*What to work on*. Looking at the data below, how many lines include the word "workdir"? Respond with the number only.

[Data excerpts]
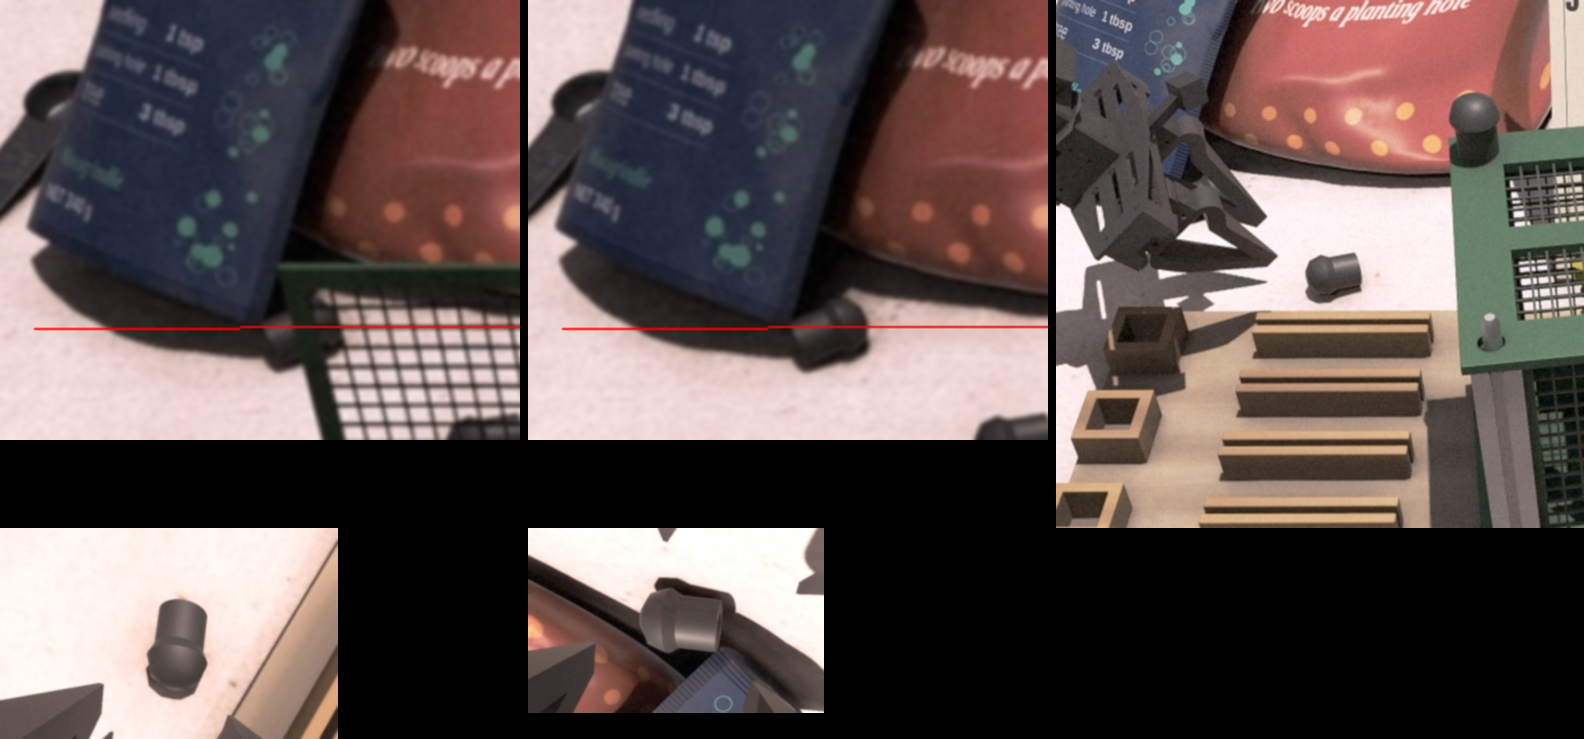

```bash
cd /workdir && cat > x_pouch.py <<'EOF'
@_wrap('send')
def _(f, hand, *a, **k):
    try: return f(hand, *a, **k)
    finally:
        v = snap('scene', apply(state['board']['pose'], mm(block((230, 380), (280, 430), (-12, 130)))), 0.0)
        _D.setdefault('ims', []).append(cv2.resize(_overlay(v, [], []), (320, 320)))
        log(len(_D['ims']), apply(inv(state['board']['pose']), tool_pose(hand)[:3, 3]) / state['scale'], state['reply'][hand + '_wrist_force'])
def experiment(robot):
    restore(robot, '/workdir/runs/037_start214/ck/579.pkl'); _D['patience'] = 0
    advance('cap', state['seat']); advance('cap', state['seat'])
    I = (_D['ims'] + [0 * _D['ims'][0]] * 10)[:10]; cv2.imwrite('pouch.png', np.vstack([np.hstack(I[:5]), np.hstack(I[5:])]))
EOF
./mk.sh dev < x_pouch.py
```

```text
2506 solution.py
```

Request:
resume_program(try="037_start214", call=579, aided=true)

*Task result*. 2